Plaintiff is one of 115 people who suffered severe Salmonella poisoning after consuming the company’s contaminated bean sprouts
Newport County resident, Amanda Harris, filed a lawsuit on September 1, 2015 against Wonton Foods, Inc. The plaintiff, who is suing for damages caused by Salmonella poisoning, is being represented by food safety advocate, William D. Marler, managing attorney at Marler Clark LLP, PS, based in Seattle, Washington. The case number is 1:15-cv-00366.
On Sunday, October 26, 2014, Amanda Harris attended a potluck party, during which she ate Chinese food containing bean sprouts that came from a restaurant. The following day, she ate a salad at a local pub that also contained bean sprouts.
The next morning, on October 28, Ms. Harris woke up feeling nauseous and called out of work. By noon, her legs and back were in pain, and she began to feel very cold. She started having diarrhea, and by 5:30 that evening, the diarrhea had increased in frequency to once per hour. Her pain continued to get worse, so she had a friend drive her to be seen at the Newport Hospital emergency room.

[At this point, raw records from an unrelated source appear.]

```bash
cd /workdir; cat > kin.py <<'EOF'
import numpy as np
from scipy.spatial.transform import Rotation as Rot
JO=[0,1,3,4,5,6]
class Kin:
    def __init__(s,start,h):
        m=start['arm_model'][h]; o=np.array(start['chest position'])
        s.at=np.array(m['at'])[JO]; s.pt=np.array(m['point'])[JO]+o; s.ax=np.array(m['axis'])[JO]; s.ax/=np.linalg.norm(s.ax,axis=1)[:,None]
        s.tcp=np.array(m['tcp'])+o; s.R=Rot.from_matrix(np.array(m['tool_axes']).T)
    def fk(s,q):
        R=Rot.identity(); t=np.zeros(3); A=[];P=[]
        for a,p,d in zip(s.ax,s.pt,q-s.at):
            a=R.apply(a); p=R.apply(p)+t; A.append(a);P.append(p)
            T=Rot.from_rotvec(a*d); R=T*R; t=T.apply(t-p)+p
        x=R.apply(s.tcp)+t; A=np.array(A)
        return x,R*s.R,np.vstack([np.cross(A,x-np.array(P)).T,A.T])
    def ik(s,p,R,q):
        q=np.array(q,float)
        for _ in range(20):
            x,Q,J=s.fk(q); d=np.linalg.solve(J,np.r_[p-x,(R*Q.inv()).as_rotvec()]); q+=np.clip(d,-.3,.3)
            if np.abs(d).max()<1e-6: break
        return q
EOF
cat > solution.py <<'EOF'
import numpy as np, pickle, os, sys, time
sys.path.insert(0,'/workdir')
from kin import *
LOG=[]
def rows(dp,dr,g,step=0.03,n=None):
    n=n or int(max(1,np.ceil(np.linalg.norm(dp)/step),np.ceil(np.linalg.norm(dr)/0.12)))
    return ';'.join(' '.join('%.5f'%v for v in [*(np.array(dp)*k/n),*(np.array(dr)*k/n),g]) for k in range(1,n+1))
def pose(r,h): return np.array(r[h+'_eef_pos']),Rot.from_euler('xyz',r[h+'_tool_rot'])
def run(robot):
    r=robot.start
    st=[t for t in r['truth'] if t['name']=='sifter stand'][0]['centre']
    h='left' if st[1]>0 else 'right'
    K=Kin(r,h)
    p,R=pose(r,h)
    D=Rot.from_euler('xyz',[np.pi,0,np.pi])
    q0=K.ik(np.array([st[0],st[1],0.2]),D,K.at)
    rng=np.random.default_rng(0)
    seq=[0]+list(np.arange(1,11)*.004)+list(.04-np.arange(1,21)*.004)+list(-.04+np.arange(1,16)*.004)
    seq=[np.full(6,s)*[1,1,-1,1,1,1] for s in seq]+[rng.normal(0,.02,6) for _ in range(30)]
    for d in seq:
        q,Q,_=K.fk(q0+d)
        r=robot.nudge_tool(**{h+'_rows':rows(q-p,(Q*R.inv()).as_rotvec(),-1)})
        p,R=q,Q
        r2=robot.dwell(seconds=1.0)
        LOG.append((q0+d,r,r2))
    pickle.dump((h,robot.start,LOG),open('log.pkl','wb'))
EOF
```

After being seen for her flu-like symptoms, Ms. Harris was sent home, but she continued to have diarrhea every hour, and her fever remained at a high temperature. She revisited the emergency room the next day, October 29, as she began to suffer from severe abdominal pains. She was given morphine to ease her pain, and took a stool sample to test for Salmonella.
Over the next two days, she continued to suffer from constant diarrhea and body aches, and began to have hallucinations in bed while trying to sleep. On November 1, her sister brought Ms. Harris back to the emergency room once again to treat her for dehydration and to run more tests. Her stool sample ultimately tested positive for the same strain of Salmonella present in the bean sprout Salmonella outbreak caused by Wonton Foods, Inc. Ms. Harris was given an antibiotic on November 3, and her fever broke within 48 hours. Ms. Harris lost about 20 pounds in two weeks.
“It’s a common misconception that Salmonella is only present in meats or animal products,” said Bill Marler, food safety lawyer who is representing Ms. Harris. “But Salmonella can spread like wildfire without proper sanitary standards in place. We have to be aware that the bacteria can contaminate any food item, including all fruits and vegetables.” Mr. Marler was recently featured in PBS’s Frontline (http://pbs.org/wgbh/pages/frontline/trouble-with-chicken/) and The New Yorker to discuss issues relating to Salmonella in the food industry: (http://www.newyorker.com/magazine/2015/02/02/bug-system).
Ms. Harris was a victim of the same outbreak in 2014 that caused a total of 115 people to fall ill with Salmonella that originated from bean sprouts sold by Wonton Foods Inc. The victims resided in 12 different states, including Connecticut (8), Maine (4), Maryland (6), Massachusetts (36), Montana (1), New Hampshire (6), New York (22), Ohio (3), Pennsylvania (18), Rhode Island (7), Vermont (3), and Virginia (1). Of the 75 people with available information, 25% of the victims were hospitalized, although no deaths were reported.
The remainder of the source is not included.